KyuHwan Yeom


2026

Large language model (LLM)-based conversational recommender systems (CRSs) have demonstrated strong capabilities in capturing user preferences and generating contextually relevant recommendations. Nevertheless, the recommendation quality of the models frozen after training inevitably degrades under contextual shifts, such as changes in language and social trends. While periodic model updates are essential to maintain alignment with real-world preferences, training on large-scale data incurs substantial costs.

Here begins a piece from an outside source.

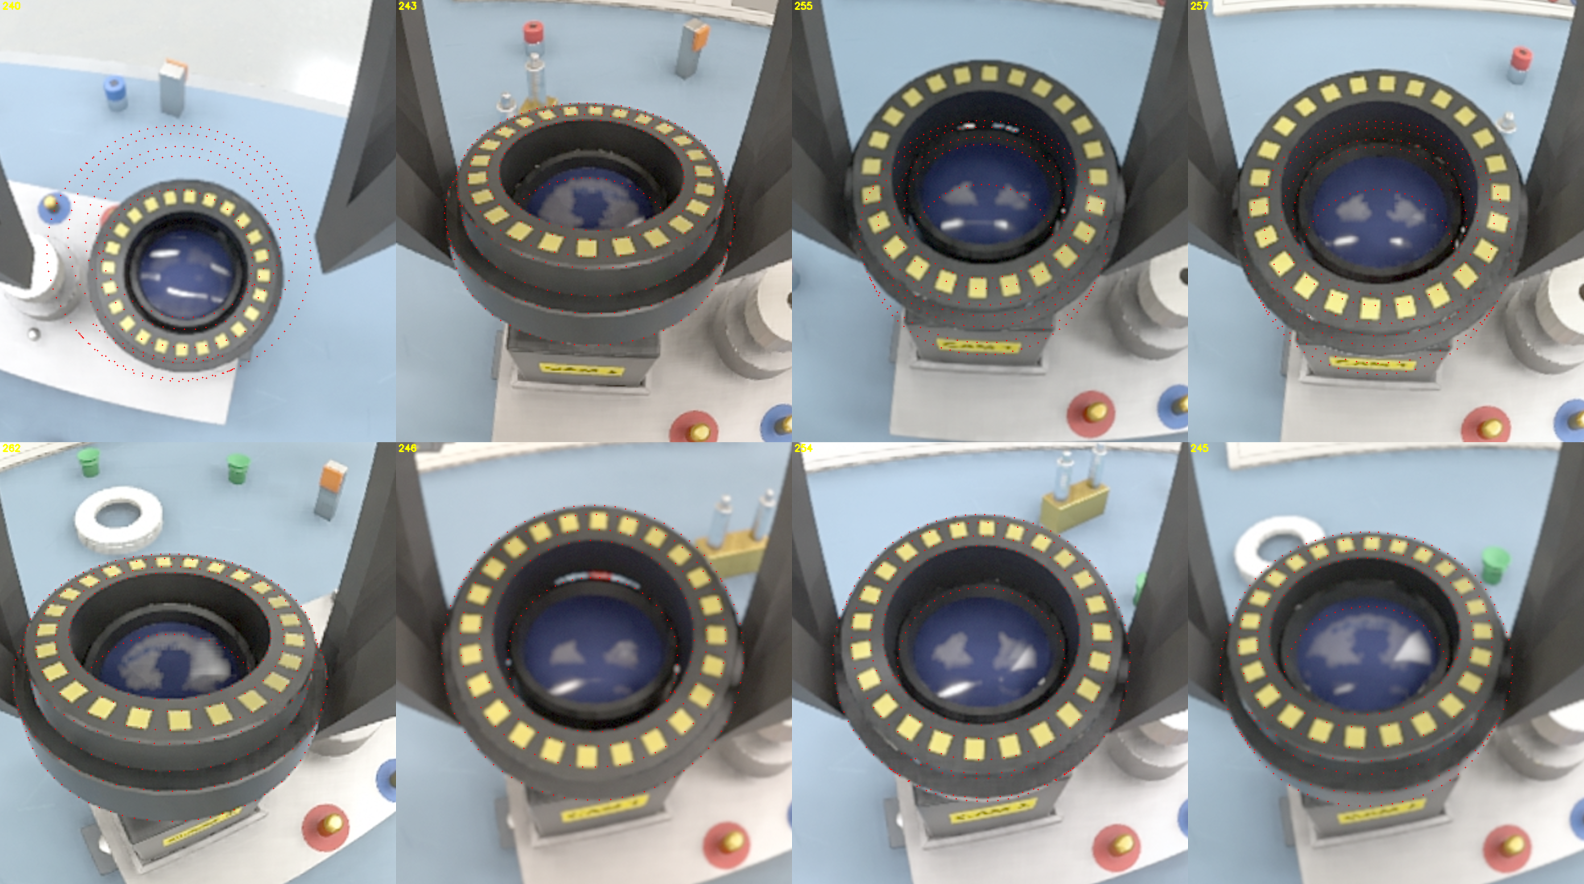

This motivates data-efficient adaptation. However, existing data selection methods struggle to distinguish learnable samples under contextual shifts. To address this, we propose Contextual Shift-Adaptive Data Pruning and Training (CAPT), a framework agnostic to underlying LLM-based CRSs. Specifically, we conceptualize a three-class data taxonomy comprising familiar, valuable, and outlier samples to formalize data behavior under contextual shifts. Based on this taxonomy, we design an importance score estimation scheme that quantifies a sample’s relative learnability for shift adaptation. Leveraging these importance scores, CAPT prioritizes highly learnable samples and further guides shift-adaptive training to actively steer the model toward evolving preferences. Experiments on three CRS benchmarks with real-world temporal splits demonstrate that CAPT outperforms baselines, matching or surpassing full-data fine-tuning performance using only 10-50% of the training data.